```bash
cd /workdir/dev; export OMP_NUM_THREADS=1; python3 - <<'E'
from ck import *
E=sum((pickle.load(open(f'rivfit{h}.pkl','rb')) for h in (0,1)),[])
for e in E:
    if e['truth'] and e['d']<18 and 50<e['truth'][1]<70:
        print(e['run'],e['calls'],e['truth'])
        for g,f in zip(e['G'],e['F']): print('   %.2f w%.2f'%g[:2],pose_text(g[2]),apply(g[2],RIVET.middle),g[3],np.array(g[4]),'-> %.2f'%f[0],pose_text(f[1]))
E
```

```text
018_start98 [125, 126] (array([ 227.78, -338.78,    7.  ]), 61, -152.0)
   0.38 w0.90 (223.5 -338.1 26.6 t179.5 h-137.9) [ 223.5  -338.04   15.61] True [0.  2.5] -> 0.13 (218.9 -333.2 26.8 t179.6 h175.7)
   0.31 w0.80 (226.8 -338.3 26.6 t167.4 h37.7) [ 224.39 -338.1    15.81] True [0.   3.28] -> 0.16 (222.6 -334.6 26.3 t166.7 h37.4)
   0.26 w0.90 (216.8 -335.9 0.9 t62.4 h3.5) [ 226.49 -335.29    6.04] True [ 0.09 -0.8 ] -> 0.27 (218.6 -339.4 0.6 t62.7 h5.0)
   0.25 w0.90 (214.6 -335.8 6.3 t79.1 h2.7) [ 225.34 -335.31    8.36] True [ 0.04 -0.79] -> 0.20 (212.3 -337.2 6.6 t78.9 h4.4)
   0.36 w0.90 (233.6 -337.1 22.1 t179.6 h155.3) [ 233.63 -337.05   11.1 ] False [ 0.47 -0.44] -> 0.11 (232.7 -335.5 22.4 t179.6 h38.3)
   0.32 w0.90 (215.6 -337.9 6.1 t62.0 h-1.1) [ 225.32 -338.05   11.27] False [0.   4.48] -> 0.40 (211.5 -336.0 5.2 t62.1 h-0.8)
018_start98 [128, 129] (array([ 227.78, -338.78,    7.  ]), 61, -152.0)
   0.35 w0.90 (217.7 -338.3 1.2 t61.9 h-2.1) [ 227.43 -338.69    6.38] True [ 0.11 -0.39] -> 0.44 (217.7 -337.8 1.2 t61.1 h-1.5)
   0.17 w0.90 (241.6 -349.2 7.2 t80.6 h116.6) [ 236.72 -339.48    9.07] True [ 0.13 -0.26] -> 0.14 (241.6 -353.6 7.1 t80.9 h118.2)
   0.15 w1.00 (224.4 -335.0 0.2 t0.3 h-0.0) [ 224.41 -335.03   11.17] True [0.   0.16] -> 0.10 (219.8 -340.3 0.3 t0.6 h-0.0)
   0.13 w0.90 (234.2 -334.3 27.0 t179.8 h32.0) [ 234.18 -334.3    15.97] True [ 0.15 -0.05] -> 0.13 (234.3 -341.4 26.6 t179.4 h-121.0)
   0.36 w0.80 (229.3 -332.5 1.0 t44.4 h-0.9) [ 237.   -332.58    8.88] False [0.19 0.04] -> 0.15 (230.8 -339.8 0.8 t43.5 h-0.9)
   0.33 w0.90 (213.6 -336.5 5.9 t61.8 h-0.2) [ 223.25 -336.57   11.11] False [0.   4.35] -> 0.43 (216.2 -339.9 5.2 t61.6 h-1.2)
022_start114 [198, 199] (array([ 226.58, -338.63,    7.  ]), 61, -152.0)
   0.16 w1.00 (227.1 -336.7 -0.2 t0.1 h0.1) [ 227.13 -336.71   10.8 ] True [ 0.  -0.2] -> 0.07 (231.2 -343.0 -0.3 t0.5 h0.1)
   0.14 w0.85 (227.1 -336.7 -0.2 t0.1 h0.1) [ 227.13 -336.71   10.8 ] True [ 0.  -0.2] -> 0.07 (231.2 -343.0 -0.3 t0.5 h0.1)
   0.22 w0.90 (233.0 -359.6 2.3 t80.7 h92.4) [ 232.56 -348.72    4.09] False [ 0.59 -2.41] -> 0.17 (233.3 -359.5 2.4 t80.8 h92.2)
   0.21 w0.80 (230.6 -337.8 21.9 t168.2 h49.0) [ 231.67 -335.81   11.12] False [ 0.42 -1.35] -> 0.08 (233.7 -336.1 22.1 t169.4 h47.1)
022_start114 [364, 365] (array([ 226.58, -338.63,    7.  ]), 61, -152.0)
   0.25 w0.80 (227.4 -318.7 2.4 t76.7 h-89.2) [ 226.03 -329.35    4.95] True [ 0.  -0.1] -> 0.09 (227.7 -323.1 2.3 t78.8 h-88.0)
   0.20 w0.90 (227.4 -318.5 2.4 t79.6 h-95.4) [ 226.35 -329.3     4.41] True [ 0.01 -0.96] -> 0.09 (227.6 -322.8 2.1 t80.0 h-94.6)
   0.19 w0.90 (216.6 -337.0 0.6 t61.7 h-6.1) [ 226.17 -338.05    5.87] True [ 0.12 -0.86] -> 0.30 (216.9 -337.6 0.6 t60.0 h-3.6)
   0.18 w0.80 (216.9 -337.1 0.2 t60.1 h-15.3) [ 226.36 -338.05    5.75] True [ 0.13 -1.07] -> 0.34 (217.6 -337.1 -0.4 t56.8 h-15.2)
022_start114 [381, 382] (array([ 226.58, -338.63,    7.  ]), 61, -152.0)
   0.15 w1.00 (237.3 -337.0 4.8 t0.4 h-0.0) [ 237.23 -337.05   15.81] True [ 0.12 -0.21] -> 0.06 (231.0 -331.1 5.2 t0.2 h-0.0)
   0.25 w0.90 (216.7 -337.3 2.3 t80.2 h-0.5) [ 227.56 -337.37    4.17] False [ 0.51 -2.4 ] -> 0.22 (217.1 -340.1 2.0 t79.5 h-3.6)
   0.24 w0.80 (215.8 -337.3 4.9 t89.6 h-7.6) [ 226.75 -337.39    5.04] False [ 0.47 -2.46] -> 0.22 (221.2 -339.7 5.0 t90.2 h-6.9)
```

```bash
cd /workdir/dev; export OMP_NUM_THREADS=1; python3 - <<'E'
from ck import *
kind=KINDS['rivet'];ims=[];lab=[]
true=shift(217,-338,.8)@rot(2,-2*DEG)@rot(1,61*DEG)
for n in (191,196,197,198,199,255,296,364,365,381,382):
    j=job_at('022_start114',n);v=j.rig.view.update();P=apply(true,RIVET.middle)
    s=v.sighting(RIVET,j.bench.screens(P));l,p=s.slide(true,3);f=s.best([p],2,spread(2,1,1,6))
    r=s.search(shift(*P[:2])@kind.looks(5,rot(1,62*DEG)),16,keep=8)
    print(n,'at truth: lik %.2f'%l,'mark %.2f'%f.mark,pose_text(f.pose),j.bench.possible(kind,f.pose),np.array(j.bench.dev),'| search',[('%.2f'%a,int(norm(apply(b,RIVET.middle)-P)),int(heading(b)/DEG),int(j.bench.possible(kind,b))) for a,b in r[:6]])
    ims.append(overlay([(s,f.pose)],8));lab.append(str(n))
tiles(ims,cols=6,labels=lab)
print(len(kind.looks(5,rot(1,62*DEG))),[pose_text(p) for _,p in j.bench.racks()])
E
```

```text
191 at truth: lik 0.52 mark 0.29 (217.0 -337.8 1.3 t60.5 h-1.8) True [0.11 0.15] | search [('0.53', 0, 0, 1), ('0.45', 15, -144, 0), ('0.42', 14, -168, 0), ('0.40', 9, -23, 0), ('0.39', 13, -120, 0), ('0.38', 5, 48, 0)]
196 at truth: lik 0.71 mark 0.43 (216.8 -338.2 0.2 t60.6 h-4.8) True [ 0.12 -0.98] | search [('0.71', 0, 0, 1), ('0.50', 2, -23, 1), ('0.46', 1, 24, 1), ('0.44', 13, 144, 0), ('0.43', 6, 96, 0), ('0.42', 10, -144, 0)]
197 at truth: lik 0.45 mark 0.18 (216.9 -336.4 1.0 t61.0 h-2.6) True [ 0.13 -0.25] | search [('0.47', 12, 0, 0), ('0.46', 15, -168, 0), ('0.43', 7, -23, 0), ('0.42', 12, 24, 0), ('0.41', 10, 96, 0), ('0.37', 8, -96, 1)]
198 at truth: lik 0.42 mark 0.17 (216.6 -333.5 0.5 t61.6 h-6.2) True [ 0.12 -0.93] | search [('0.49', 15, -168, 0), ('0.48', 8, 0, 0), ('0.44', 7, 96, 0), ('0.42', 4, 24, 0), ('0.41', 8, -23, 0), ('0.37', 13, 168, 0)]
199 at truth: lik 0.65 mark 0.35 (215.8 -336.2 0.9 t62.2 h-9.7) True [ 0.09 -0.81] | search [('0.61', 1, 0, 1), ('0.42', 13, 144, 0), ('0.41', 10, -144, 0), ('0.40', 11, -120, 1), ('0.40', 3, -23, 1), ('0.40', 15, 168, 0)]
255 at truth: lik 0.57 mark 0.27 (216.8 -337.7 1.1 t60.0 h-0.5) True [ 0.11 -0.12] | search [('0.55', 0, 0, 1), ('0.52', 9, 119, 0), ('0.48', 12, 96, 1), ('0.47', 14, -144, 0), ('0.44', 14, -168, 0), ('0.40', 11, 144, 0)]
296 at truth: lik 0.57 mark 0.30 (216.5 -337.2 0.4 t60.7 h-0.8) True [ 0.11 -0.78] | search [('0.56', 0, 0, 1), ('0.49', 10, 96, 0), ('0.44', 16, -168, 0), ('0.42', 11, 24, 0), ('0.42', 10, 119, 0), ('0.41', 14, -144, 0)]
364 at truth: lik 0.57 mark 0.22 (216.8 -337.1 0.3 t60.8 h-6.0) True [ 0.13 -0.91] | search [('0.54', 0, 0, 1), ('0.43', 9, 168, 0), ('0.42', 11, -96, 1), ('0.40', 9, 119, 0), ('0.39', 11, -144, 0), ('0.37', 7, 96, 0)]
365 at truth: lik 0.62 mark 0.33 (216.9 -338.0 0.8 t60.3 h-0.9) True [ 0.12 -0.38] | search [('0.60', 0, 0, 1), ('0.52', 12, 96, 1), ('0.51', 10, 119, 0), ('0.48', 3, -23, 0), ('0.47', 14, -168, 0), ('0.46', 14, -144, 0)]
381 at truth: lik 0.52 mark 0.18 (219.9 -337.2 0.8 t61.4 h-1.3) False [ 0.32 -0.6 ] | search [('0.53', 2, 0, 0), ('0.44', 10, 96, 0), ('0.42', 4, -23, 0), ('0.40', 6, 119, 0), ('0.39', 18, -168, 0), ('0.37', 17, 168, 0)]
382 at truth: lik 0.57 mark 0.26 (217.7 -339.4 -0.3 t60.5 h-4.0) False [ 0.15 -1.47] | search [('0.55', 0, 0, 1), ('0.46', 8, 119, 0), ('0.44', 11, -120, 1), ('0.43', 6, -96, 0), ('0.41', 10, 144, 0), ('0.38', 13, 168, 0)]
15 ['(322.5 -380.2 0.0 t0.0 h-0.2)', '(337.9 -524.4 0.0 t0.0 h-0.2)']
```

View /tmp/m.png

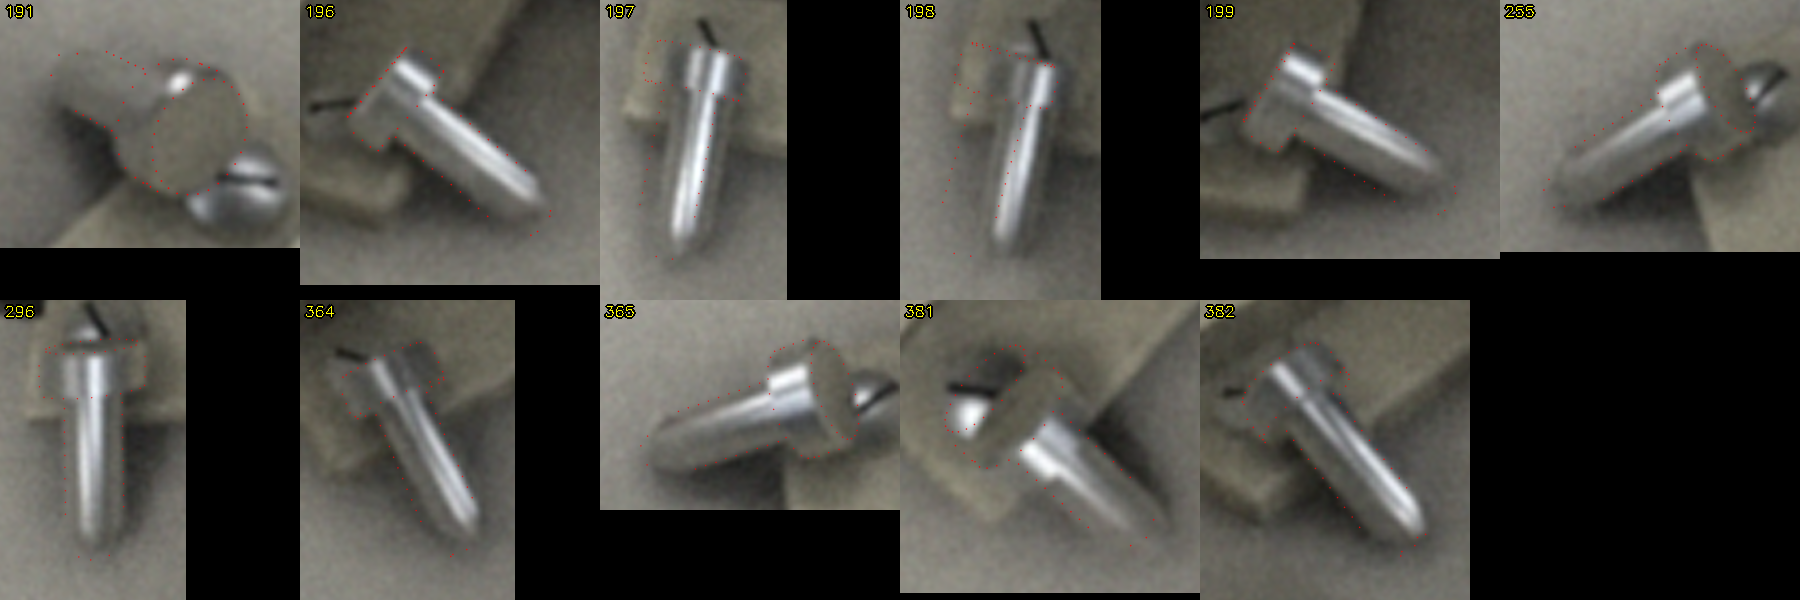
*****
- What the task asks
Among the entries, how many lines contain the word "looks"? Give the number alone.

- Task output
2